Farmers face the impact of rats devouring crops

Farmers face the impact of rats devouring crops

After years of drought, farmers in eastern Australia have been facing rats devouring their crops for months. – Rick Rycroft / AB / Ciba

As you may have seen on the networks, his dream videos are viewed by thousands Mouse Warehouses, apartments and moving forces at high speeds. The pictures were filmed
Australia. After many years
Drought, The devastating wildfires of late 2019 and the ensuing floods, farmers in the east of the country are now facing an invasion of rats that are devouring their crops and face, leaving them completely helpless.

“My father is still alive, he’s 93, and it’s been the worst three years of his life. He fears that this misery will continue into the southern winter. “I’m a little worried about what’s going to happen in the spring if we do not have a very cold and wet winter,” he said.

Landed in Australia with the first British immigrants

Steve Henry, a researcher at CSIRO, the Center for Public Scientific Research, is still hopeless. “When such an invasion of rats ends, they will disappear overnight, which we do not see now,” says rat expert Steve Henry. animals Insects for almost three decades.

The rats landed in Australia with the first British settlers. This little rodent is linked to the climate, with good and bad performance of Australian agriculture. So this misery happens often, but this year it has reached new heights.

Climate change may make this event more frequent

This year’s numbers are “simply astronomical,” says Terry Fishpool, 74, a grain farmer at NSW, Tottenham. The highest number of rodents was reported in October alone, and a bumper harvest, after a severe drought, allowed them to multiply.

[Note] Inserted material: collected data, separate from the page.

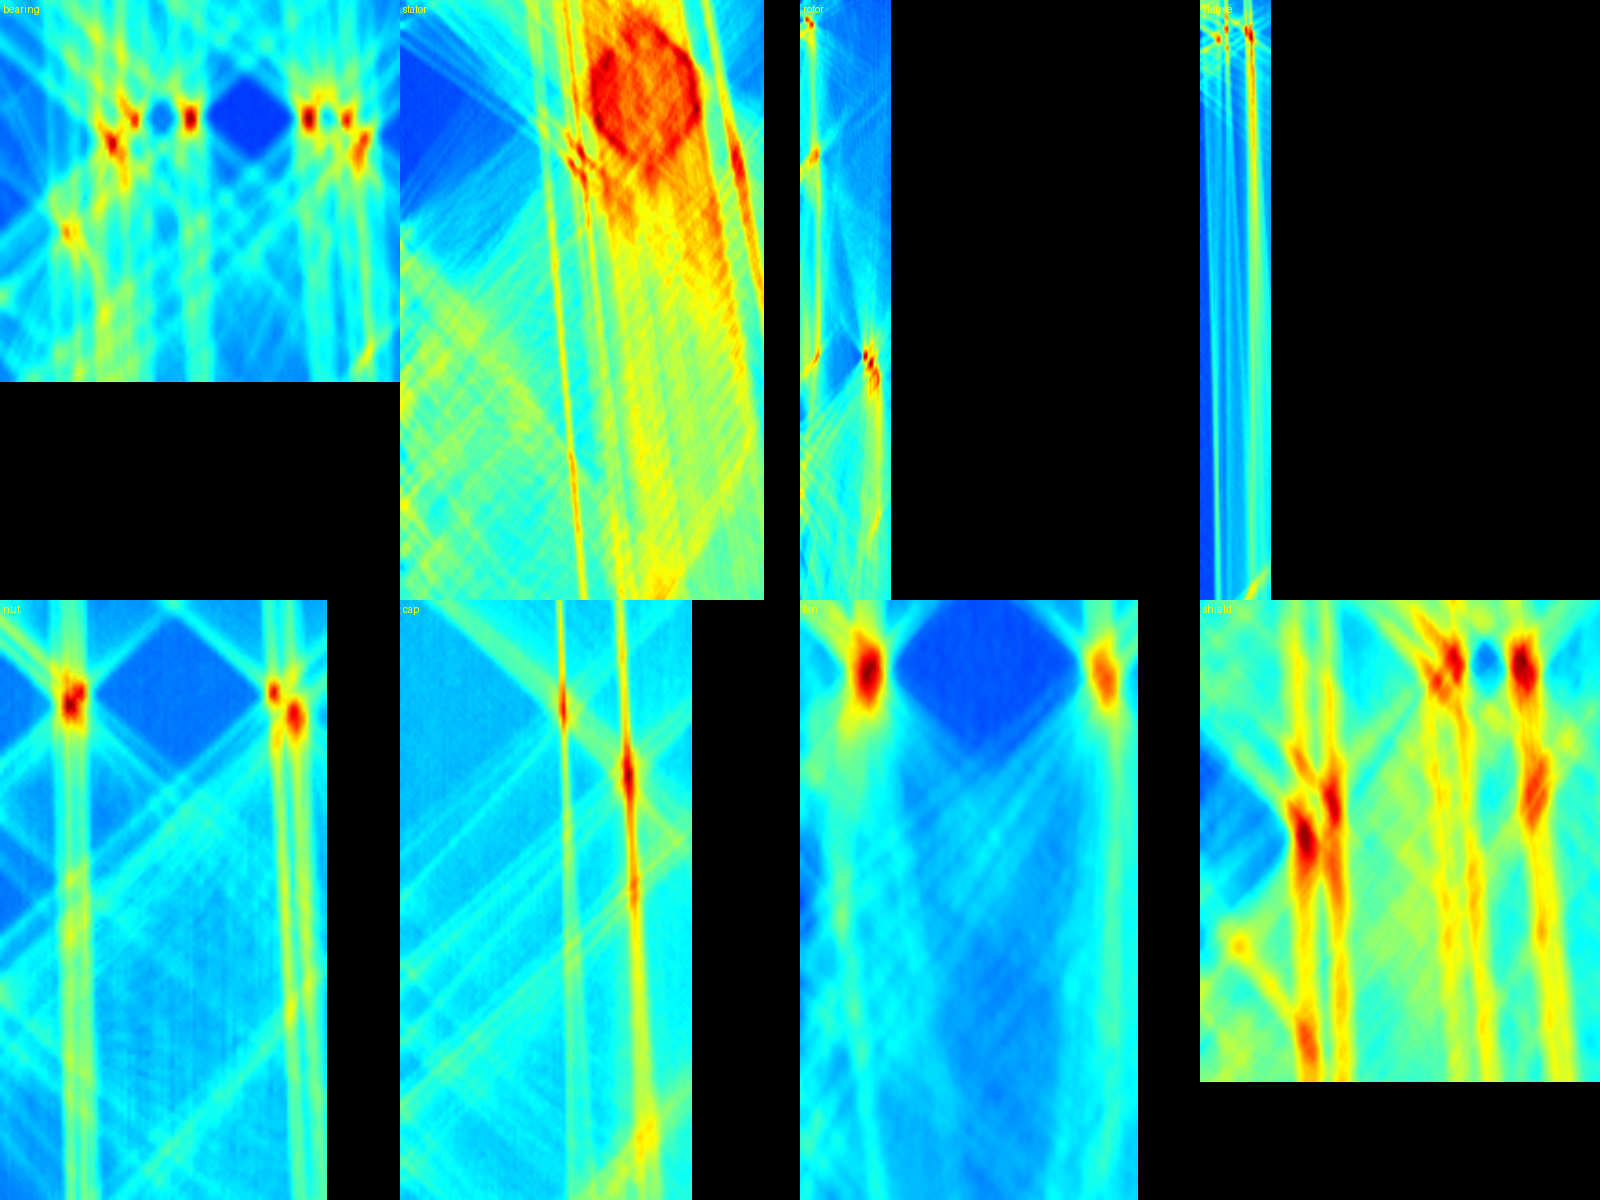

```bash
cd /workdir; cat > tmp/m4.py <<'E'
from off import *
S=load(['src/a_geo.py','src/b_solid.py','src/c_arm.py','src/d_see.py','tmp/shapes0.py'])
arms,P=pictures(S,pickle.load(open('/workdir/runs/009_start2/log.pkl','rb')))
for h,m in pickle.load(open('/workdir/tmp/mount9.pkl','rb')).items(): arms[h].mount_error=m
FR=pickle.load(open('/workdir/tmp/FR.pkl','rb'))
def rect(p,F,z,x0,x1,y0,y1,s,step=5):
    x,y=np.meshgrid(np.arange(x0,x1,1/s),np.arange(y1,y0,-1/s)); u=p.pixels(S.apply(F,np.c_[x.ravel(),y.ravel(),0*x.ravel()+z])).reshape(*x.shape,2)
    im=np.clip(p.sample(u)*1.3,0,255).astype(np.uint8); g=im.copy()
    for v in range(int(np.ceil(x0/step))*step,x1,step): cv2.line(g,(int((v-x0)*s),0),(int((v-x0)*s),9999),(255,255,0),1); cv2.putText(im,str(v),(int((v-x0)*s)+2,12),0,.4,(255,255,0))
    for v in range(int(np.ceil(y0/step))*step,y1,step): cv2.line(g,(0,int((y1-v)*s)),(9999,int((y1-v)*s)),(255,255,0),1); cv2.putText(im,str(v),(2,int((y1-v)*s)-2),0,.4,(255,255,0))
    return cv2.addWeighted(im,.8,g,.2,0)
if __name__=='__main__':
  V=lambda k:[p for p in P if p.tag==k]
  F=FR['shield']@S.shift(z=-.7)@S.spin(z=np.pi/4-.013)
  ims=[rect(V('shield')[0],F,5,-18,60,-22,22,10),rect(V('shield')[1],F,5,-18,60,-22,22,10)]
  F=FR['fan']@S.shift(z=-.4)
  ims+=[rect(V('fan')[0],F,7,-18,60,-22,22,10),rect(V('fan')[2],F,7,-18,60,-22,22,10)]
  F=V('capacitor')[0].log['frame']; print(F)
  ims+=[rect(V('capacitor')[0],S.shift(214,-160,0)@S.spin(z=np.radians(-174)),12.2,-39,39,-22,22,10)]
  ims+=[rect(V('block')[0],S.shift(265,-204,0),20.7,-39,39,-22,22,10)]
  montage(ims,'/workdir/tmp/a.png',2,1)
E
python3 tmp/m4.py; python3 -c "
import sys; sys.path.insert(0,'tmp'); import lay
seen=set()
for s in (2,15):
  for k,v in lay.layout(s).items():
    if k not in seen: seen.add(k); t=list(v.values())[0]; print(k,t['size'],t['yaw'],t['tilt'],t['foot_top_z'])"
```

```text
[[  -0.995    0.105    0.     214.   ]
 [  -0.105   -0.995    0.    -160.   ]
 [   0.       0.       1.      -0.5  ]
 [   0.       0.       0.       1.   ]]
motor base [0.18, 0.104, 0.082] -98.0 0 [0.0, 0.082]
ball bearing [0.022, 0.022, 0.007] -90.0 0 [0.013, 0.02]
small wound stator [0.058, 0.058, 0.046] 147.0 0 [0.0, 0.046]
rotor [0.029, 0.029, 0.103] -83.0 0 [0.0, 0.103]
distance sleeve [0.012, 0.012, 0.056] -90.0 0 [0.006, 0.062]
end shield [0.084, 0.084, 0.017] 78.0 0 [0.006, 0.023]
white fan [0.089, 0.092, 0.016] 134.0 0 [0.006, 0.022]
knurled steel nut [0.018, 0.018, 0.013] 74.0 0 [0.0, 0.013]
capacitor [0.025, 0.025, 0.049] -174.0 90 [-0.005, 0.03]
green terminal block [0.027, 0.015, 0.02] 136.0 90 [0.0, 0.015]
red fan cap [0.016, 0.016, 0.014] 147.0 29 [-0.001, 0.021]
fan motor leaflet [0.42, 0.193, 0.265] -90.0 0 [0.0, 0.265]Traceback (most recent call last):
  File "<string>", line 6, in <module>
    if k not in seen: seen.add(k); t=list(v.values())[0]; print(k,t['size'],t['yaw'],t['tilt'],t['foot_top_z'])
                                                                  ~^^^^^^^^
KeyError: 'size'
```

Bill Batman, an associate professor at Curtin University in Western Australia, estimates that so far these mouse invasions have occurred only once a decade, but that climate change may be the most common. “If we don’t have a harsh winter anymore, the rats will have enough to survive all year, so it will become chronic,” says Bill Batman.

Is a pesticide dangerous to the environment?

Faced with this agony, the Australian government has announced a multi-million dollar aid program and developed a powerful pesticide, promethazine, which has not yet been approved by authorities. But this antifungal, which acts faster and more efficiently than the pesticides that are so prevalent so far, has the disadvantage of staying longer in the body of dead or dying mice.

So experts fear it will kill the animal as well, and then it will eat the poisoned rats. “The use of this second-generation rodent control product is of great concern,” said Bill Batman of the School of School Molecular and Life Sciences. “This is a dangerous slope” and its long-term use and stay in the environment. By killing natural predators, it could poison humans through the food chain, he said.

“In the future we’re really going to get ourselves in trouble, not only by destroying our biodiversity, but also by destroying our defenses against future mouse invasion.” For Steve Henry, pesticides, traps and previously used methods can help reduce the number of rats if the number of rats continues to increase after the winter. According to him the priority is to find long-term solutions, including the causes of this “biggest” scourge.